4 thoughts on “Doubling Computer Speed”

  1. Haven’t read the paper, and not to denigrate what is probably sound research, but I’m guessing it’s not as big a deal as it sounds. Even this popular paper admits “those figures were only calculated under the hardest workloads”. Amdahl’s Law always gets you in the end.

  2. When I was writing a matrix multiply library for a parallel machine using the i860 I found that it was far better to let the compute kernel over calculate dummy matrix elements of zero rather than bring the floating point pipeline out of super-scalar mode prematurely. You’d get these varying sizes of square compute matrices based on tessellation of a much larger matrix, so that the smaller matrices could be computed in parallel among multiple (in our case, 28) i860s. Also the square sub matrices had to fit in the i860 cache. Because for arbitrary sized matrices the tessellation wasn’t always perfect it was easier to pad the sub-squares with zero column entries and just let the pipeline pour through them. You’d trim them out at the end when gathering back the result matrix in memory.

    What a misspent youth…

  3. One thing I’ve thought of is a memory system that allows three simultaneous reads and one write in the same cycle.
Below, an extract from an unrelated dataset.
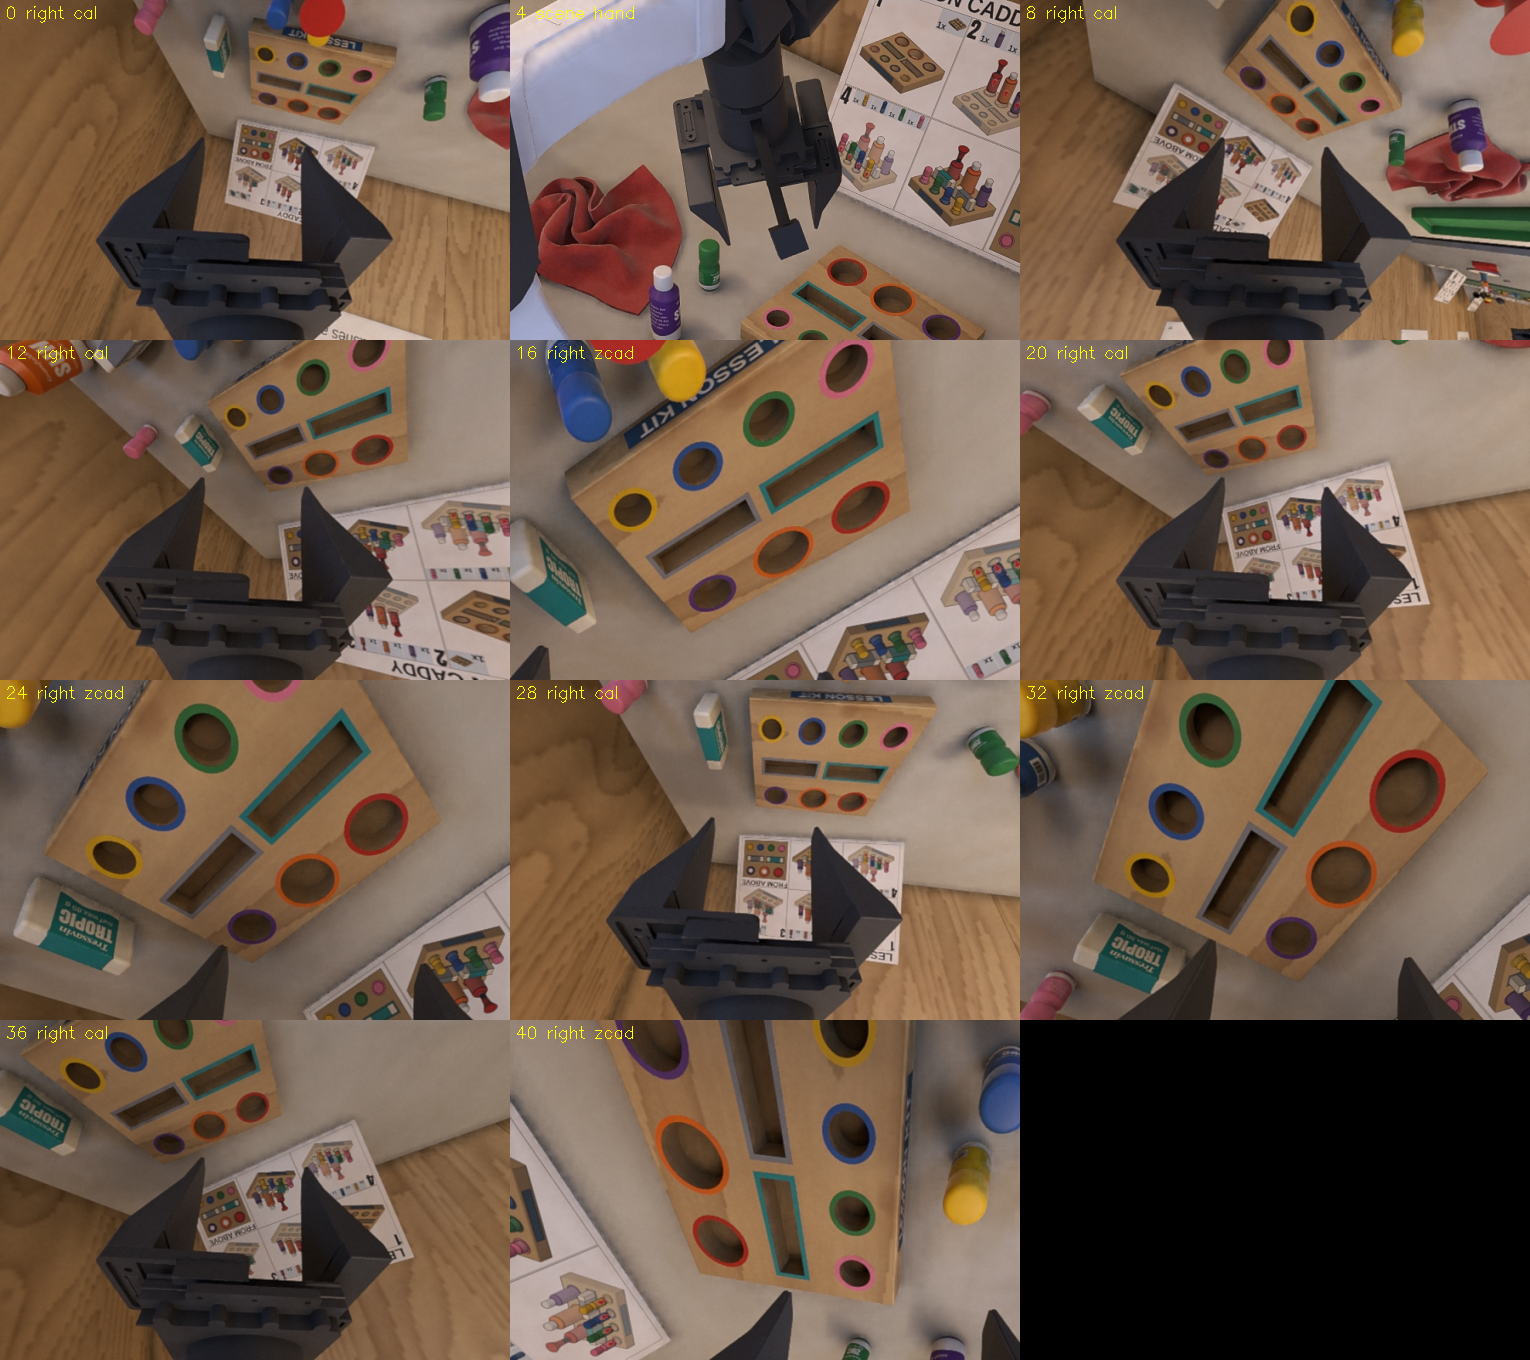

    In a static RAM, it’s pretty simple to allow multiple, separate row and column lines to access the same memory cell at the same time, including a write.

    This would allow each memory access cycle to perform an instruction fetch, two operand reads, and writing a result.
    INSTR dataA dataB outputC, so C = A operation B could be performed in one swoop, where the write is actually the result of the previous memory access, and the instruction read would likewise be leading code execution by one cycle.

    Instead of six transistors per bit, it would take 12 transistors per bit, bit the memory throughput is four times higher, so a doubling of performance. The downside is that the bus needs to be much wider, especially for the instruction and the three memory addresses it specifies. For 32-bit addressing and a 32-bit opcode, it would be 128 bits for the instruction, in parallel with two 64-bit address reads and one 64-bit address write, so 320 bits for the address bus and 64 bits for the data bus, which is a 384 bit total bus width.

    But it might also be an interesting approach to speeding up a single chip microcontroller, where a 16-bit architecture would have a 64-bit address bus and 16 bit data bus, for a 80-bit total bus width, all internal to the chip.

    1. Mind-numbing detail follows. Mostly for George’s benefit. You have been warned…

      The i860 had a 128-bit data path between its cache and registers.

      The fld.q instruction would load four 32-bit single precision floating point registers or two 64-bit double precision floating registers in two cycles if the address hit in cache. It offered an auto-increment addressing operation on the integer side to allow constant stride addressing for vector processing. The integer side and floating point side in super-scalar mode operated concurrently per cycle, i.e. it would dispatch two instructions per cycle.

      The pipelined floating point instructions operated on a per-cycle basis, but it took two additional cycles (for a total of three) from when the first instruction was pushed into the pipeline before you got back the first result that could be stored in a register. However it did support the dual-op multiply add instruction. Meaning you could push two operands into the multiply pipe while the adder got the result of the multiply from two ops back and would add it back to itself in the next cycle while also making its current output available for writing to a register.

      As long as you could keep the pipeline full it would chug along at 3 operations per cycle: fp-multiply, fp-add, ld/st++ or bla (load/store with auto-increment or a branch instruction with a delay slot). You had to take care not to intermingle loads and stores. You had to wait a cycle after a store to turn the internal bus around before you could issue another load instruction. A third type of load, called a pipelined load or pfld for short would allow you to fetch non-cached data asynchronously using a three-stage pipeline to memory. It executed in one cycle but the result loaded into the fp register was from the address issued 3 pfld’s previously.

      We got the full 40MFLOPS (out of a theoretical 40 MFLOPS) on DGEMM (double-precision floating point GEneral Matrix Multiply) and I was able to juice it up to ~68 MFLOPS (out of a theoretical 80 MFLOPS) on SGEMM.

      Not bad for a single chip CPU in 1990.

      With no pfld.q instruction (128-bit access off chip) on the XR we were memory starved on SGEMM. I might have been able to fix that using the XP version of the i860, but the company folded first.